1. | x: []A for --> Intro
2. | xRx reflexivity
3. | x: A 1,2 []Elim: 1, 2
4. x: []A --> A 1-3 -->Intro
Proof of characteristic S4 axiom, using transitivity of the accessibility relation
1. | x: []A for --> Intro
2. | | xRy for []Intro
3. | | | yRz for []Intro
4. | | | xRz 2,3 transitivity
5. | | | z: A 1,4 []Elim
6. | | y: []A 3-5 []Intro
7. | x: [][]A 2-6 []Intro
8. x:[]A-->[][]A 1-7 -->Intro
Proof of characteristic S5 axiom, using symmetry and transitivity of the accessibility relation
1. | x: <>A for -->Intro
2. | | xRy for []Intro
3. | | | z: A for <>Elim
4. | | | xRz for <>Elim
5. | | | yRx 2 symmetry
6. | | | yRz 5,4 transitivity
7. | | | y: <>A 3, 6 <>Intro
8. | | y: <>A 3/4-6<>Elim
9. | x: []<>A 2-8 []Intro
10. x: <>A-->[]<>A 1-9 -->Intro
Notes: (1) Differences from Simpson: (1a) Simpson's rules involve subproofs that show that if something is provable with the relevant assumption about accessibility then it is provable without it. This involves discharging the assumption and recopying the result. This kind of thing is necessary in a Fitch presentation of existential elimination for predicate logic (and hence <> Elim. in our K), to be able to state the restrictions on eigen-variables, but I can't see why it's necessary here. With Fitch style proofs, the proofs are shorter and easier to discover if we just allow the relevant statements of accessibility to be inferences that follow from no assumptions. I don't know if this makes normalization proofs more difficult, but I don't think it leads to unsoundness. Consider that completely arbitrary worlds in T will be accessible from themselves, so there is no analogous worry about eigenvariables. (1b) Simpson uses Euclideanness for S5 rather than reflexivity, symmettry, and transitivity. I think it's prettier to build up the systems this way. (2) Note that reflexivity is very similar to the standard identity introduction rule of first order predicate logic.

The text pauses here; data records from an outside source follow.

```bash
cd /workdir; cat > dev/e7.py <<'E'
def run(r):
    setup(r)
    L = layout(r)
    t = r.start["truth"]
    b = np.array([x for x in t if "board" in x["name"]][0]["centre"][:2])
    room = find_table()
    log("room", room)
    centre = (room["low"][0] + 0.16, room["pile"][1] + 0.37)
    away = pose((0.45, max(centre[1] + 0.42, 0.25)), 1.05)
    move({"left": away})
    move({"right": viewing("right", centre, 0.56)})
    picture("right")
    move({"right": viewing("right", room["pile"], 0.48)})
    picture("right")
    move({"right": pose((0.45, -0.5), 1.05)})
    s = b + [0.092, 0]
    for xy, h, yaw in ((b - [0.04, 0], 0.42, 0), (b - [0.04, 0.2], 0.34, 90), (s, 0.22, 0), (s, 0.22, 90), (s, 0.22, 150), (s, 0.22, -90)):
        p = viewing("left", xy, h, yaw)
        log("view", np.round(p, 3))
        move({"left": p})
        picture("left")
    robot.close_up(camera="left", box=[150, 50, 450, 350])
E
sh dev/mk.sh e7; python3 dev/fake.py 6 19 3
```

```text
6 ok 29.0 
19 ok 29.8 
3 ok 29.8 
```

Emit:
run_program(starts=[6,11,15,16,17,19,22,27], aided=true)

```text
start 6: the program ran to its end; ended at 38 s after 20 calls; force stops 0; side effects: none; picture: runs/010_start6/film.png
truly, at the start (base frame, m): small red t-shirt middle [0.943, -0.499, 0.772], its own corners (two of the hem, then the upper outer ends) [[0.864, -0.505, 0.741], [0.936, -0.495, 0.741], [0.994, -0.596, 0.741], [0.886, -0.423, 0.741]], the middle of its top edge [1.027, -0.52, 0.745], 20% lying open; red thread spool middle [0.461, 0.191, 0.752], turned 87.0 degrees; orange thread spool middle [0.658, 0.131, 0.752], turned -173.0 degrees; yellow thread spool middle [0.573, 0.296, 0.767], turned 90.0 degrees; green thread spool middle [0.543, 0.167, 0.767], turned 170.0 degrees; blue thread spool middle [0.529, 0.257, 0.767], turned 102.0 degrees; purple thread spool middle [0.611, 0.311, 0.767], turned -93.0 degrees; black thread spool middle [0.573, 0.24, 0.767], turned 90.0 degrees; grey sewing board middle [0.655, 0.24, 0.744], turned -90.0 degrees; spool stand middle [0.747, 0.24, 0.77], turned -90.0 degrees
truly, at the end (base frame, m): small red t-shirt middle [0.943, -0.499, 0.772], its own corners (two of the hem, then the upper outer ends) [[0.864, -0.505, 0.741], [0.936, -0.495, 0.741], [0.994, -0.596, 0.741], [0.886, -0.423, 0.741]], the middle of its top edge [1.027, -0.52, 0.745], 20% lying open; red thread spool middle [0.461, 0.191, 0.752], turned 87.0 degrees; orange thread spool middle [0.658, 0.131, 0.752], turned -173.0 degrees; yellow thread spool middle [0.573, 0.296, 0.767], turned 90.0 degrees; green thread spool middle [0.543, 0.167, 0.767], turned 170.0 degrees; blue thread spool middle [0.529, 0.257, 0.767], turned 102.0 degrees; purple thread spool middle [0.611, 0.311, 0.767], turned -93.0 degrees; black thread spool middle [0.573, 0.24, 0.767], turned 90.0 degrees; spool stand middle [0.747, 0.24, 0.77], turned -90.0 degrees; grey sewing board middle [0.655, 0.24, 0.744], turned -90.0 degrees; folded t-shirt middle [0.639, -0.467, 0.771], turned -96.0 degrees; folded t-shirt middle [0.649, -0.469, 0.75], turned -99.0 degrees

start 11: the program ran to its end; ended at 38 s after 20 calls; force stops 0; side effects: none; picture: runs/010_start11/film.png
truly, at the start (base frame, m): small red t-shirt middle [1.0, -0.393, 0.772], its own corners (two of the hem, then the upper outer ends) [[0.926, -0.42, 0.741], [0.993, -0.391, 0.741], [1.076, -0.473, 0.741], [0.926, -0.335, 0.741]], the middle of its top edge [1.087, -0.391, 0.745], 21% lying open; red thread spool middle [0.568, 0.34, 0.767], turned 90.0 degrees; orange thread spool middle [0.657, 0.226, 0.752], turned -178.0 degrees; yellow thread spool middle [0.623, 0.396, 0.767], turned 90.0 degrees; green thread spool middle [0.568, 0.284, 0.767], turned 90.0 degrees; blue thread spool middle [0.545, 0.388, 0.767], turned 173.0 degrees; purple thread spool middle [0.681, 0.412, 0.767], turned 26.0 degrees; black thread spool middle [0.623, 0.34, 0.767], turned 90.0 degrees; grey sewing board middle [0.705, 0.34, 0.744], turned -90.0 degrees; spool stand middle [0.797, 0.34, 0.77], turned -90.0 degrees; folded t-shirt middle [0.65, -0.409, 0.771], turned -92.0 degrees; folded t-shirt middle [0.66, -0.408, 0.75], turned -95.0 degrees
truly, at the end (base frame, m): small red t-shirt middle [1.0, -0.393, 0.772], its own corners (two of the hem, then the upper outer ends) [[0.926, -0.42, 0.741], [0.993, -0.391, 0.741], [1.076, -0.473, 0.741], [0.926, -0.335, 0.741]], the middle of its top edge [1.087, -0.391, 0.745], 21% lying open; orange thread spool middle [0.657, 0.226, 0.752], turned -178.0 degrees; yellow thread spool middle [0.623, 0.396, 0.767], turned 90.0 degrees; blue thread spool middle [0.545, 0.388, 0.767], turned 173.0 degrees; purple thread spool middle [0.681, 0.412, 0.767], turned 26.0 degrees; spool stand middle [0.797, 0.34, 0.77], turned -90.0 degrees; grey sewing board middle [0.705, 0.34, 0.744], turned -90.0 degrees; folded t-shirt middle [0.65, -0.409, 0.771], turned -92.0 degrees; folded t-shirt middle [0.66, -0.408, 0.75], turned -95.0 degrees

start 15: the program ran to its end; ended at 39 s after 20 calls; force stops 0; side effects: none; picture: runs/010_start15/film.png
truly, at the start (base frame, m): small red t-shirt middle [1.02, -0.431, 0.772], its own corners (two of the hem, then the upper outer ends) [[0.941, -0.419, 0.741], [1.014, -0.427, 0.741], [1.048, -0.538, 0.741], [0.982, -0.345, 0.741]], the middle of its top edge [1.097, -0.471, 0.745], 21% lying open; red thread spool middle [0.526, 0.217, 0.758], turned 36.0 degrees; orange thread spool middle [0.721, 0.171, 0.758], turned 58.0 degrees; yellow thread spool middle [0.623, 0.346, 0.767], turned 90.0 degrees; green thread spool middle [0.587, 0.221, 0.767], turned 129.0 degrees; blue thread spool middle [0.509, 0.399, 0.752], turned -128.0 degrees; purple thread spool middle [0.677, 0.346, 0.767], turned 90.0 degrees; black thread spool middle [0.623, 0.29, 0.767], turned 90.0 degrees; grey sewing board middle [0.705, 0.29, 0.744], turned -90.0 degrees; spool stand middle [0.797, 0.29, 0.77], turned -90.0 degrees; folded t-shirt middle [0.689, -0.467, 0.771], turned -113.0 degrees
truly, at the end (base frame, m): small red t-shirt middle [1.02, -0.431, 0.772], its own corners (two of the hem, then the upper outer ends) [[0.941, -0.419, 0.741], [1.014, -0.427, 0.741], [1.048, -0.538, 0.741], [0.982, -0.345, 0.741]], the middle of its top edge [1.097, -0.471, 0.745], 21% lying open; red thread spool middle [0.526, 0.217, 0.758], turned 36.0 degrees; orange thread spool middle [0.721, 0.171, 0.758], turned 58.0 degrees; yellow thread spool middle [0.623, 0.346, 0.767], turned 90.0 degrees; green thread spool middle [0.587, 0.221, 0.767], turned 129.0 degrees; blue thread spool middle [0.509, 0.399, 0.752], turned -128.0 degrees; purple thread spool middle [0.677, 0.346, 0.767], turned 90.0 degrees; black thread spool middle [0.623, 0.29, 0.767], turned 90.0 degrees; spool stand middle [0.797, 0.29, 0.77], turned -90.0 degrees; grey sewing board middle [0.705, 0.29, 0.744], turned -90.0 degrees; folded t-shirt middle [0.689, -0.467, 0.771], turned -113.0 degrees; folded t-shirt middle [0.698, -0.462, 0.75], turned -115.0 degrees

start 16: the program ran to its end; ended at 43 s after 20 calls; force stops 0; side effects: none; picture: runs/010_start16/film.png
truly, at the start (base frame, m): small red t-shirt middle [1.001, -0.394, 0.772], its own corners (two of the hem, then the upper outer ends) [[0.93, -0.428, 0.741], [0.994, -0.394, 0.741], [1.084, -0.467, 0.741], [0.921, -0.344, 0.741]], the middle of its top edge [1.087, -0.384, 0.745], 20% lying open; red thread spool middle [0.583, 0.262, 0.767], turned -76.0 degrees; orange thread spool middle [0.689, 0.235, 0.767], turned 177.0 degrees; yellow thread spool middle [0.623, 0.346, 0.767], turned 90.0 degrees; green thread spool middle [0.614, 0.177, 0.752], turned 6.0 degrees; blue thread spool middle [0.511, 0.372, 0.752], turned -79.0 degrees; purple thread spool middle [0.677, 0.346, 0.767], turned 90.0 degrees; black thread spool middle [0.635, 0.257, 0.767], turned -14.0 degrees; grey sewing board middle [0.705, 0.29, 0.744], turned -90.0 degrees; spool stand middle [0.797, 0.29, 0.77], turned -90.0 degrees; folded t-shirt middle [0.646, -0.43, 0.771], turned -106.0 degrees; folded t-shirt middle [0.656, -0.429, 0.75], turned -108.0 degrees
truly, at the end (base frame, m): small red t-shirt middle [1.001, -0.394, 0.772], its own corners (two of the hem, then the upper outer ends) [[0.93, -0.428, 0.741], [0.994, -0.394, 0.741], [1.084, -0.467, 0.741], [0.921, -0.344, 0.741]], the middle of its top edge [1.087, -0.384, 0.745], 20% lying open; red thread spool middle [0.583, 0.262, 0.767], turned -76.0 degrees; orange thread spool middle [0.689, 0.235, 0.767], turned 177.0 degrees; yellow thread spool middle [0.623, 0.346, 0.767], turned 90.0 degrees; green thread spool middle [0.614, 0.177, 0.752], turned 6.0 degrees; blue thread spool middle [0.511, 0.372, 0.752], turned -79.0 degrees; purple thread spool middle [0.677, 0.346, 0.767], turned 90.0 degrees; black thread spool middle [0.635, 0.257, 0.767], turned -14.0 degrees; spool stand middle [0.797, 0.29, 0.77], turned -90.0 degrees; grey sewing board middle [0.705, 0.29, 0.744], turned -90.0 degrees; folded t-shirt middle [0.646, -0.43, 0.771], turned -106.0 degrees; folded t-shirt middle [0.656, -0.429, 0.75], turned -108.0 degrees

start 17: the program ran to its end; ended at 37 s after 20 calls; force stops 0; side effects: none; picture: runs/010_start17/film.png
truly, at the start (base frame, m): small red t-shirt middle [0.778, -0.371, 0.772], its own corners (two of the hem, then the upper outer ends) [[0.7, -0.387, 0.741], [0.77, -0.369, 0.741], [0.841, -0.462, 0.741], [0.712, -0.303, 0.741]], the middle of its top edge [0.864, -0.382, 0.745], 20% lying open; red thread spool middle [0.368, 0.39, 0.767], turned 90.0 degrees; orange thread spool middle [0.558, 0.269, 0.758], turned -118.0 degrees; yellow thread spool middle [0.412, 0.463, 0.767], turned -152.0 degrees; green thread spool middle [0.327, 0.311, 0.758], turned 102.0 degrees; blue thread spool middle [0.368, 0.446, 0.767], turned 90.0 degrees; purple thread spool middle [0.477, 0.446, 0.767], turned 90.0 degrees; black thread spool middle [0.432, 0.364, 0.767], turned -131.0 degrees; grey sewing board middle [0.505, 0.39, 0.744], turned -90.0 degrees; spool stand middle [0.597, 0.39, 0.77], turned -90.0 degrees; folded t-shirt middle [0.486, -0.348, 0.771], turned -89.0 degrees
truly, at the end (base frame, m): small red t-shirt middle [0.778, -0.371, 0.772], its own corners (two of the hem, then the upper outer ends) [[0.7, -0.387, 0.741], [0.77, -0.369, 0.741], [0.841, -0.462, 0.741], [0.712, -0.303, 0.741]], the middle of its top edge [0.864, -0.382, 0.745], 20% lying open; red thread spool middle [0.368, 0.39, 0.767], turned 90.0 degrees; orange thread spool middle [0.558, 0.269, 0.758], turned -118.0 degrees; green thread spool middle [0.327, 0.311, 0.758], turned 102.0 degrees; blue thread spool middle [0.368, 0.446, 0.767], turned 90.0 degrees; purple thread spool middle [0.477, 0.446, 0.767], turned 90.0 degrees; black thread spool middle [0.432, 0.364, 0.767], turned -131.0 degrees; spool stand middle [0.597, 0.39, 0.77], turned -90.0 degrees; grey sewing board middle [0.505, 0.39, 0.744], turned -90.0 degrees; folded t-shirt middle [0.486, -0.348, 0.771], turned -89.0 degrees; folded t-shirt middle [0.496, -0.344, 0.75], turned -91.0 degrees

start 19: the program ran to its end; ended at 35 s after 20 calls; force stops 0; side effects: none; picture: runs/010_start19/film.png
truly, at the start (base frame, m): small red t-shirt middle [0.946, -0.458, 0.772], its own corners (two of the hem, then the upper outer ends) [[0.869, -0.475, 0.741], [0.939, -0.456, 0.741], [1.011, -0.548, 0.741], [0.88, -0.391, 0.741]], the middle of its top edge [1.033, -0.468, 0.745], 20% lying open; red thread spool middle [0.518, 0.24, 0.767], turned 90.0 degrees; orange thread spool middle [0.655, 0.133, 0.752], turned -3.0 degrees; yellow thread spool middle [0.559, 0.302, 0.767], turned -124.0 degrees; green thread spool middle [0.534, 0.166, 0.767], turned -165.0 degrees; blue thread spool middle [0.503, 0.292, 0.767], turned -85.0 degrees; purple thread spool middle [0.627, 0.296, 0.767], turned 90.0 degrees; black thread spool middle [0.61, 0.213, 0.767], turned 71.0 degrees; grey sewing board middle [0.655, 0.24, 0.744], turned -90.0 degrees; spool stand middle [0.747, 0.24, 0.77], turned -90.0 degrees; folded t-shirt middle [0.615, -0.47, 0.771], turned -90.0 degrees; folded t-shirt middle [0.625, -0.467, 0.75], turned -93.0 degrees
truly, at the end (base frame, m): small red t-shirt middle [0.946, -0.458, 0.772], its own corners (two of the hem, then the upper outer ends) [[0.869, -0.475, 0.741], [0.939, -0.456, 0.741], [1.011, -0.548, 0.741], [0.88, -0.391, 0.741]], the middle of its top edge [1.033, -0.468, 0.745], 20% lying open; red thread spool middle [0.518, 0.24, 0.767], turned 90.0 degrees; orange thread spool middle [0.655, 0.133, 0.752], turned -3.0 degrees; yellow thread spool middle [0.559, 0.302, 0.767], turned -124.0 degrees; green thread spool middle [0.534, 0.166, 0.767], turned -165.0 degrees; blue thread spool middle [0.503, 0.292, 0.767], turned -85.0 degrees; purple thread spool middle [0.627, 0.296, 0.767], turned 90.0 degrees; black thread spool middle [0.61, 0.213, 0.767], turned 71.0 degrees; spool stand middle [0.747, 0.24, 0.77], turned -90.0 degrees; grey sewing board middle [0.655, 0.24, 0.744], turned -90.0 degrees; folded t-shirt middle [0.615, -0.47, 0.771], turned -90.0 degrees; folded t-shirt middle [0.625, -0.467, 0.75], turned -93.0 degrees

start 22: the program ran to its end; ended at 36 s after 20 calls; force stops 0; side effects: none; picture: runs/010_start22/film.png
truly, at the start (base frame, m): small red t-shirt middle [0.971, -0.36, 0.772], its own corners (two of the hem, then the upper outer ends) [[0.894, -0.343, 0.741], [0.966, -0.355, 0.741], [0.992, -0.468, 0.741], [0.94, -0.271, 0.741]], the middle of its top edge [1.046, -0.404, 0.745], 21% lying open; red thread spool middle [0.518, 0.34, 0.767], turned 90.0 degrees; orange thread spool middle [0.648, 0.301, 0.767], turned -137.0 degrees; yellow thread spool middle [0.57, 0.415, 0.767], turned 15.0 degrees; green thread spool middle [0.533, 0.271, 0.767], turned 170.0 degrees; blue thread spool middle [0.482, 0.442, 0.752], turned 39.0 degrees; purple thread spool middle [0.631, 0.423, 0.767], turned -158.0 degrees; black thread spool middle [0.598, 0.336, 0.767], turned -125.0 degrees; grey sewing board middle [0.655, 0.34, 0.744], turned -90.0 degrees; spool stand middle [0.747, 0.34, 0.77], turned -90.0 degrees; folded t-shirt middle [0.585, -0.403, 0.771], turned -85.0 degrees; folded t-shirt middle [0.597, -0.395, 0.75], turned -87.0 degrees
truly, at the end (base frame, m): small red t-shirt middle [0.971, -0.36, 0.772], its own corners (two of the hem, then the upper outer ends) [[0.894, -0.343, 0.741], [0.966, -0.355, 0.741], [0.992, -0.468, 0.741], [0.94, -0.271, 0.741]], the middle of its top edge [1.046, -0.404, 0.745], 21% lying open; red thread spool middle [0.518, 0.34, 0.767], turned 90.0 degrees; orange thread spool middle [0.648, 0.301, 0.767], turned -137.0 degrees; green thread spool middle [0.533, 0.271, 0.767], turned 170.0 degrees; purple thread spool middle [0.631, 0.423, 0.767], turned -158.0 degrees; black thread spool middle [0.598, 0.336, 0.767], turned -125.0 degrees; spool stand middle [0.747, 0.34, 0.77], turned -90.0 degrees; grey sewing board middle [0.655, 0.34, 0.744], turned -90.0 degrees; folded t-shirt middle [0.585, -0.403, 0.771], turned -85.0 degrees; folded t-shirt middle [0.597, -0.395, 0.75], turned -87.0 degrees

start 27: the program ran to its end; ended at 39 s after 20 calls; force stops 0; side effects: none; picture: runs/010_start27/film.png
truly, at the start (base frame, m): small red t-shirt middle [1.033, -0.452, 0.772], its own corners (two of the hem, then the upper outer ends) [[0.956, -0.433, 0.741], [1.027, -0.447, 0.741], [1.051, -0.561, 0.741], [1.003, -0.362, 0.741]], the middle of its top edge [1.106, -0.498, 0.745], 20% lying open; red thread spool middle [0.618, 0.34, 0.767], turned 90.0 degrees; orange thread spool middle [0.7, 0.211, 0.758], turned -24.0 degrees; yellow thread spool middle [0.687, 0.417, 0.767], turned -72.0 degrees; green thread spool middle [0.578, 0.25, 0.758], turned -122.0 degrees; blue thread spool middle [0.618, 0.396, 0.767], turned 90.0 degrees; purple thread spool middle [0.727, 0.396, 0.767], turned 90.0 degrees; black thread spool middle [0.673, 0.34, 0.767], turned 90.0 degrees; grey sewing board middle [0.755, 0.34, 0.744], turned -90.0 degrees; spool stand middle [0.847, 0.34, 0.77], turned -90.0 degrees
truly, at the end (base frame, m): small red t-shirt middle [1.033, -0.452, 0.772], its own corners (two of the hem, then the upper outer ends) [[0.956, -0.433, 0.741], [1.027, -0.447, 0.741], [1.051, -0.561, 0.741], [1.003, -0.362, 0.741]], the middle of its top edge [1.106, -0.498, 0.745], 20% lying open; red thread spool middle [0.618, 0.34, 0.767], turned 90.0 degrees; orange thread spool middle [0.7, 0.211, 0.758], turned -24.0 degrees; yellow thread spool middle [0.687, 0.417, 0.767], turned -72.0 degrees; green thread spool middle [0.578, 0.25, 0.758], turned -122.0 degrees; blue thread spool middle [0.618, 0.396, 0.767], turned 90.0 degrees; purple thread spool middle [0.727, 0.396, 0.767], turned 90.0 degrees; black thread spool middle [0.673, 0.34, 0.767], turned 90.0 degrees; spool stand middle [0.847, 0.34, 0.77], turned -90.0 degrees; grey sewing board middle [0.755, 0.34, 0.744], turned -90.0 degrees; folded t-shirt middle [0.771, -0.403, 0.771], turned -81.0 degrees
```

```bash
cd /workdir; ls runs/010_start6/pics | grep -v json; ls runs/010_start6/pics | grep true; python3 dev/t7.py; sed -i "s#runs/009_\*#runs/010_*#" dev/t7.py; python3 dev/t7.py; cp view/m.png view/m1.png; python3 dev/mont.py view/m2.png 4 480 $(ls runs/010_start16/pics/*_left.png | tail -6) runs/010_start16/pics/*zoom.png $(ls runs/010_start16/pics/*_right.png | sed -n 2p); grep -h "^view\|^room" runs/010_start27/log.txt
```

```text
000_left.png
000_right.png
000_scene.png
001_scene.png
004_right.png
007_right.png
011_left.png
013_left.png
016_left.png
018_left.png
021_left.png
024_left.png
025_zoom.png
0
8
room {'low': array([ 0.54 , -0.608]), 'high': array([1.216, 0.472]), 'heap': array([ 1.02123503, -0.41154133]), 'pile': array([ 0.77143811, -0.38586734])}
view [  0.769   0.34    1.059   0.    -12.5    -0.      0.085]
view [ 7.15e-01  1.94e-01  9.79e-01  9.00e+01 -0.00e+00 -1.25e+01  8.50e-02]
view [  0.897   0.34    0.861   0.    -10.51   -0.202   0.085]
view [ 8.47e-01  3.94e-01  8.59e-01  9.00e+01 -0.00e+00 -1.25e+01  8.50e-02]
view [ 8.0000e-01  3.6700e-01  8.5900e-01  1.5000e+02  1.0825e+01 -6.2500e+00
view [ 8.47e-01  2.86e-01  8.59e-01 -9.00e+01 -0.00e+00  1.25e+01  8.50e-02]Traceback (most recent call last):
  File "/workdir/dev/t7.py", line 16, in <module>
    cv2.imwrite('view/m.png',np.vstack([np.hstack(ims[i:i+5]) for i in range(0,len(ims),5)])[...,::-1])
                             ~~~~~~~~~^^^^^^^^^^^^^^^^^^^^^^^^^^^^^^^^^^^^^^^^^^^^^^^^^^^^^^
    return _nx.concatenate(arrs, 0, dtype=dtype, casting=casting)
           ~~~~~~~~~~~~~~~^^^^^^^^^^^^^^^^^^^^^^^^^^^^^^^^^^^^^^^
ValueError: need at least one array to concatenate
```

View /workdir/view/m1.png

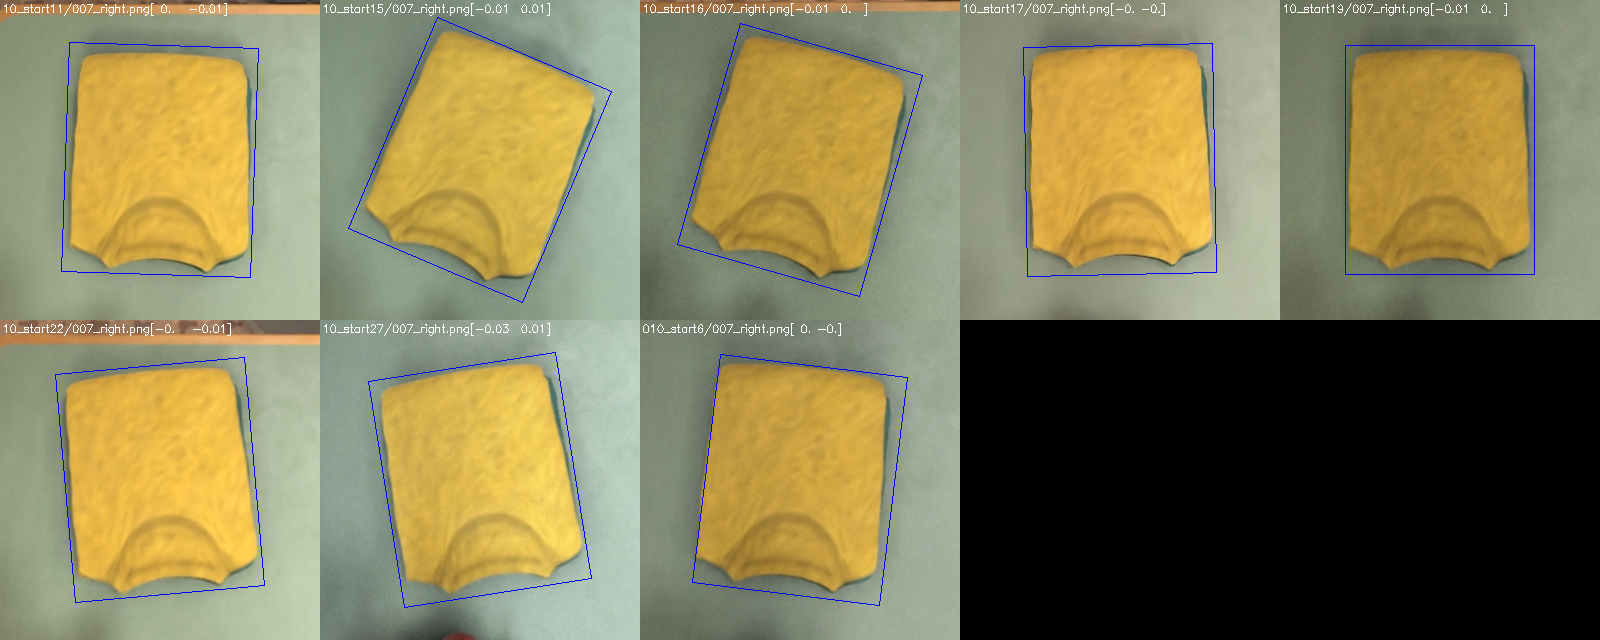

And that the standard elimination rule of first order predicate logic allows you to prove transitivity and symmetry. So one could almost certainly get S5 by adding an analog to the identity elimination rule to reflexivity. I've played with this a bit and it seems to work. (3) Thanks again to my independent study students: Graham Bounds, Michael Morrissey, Joel Musser, and Caitlin O Malley.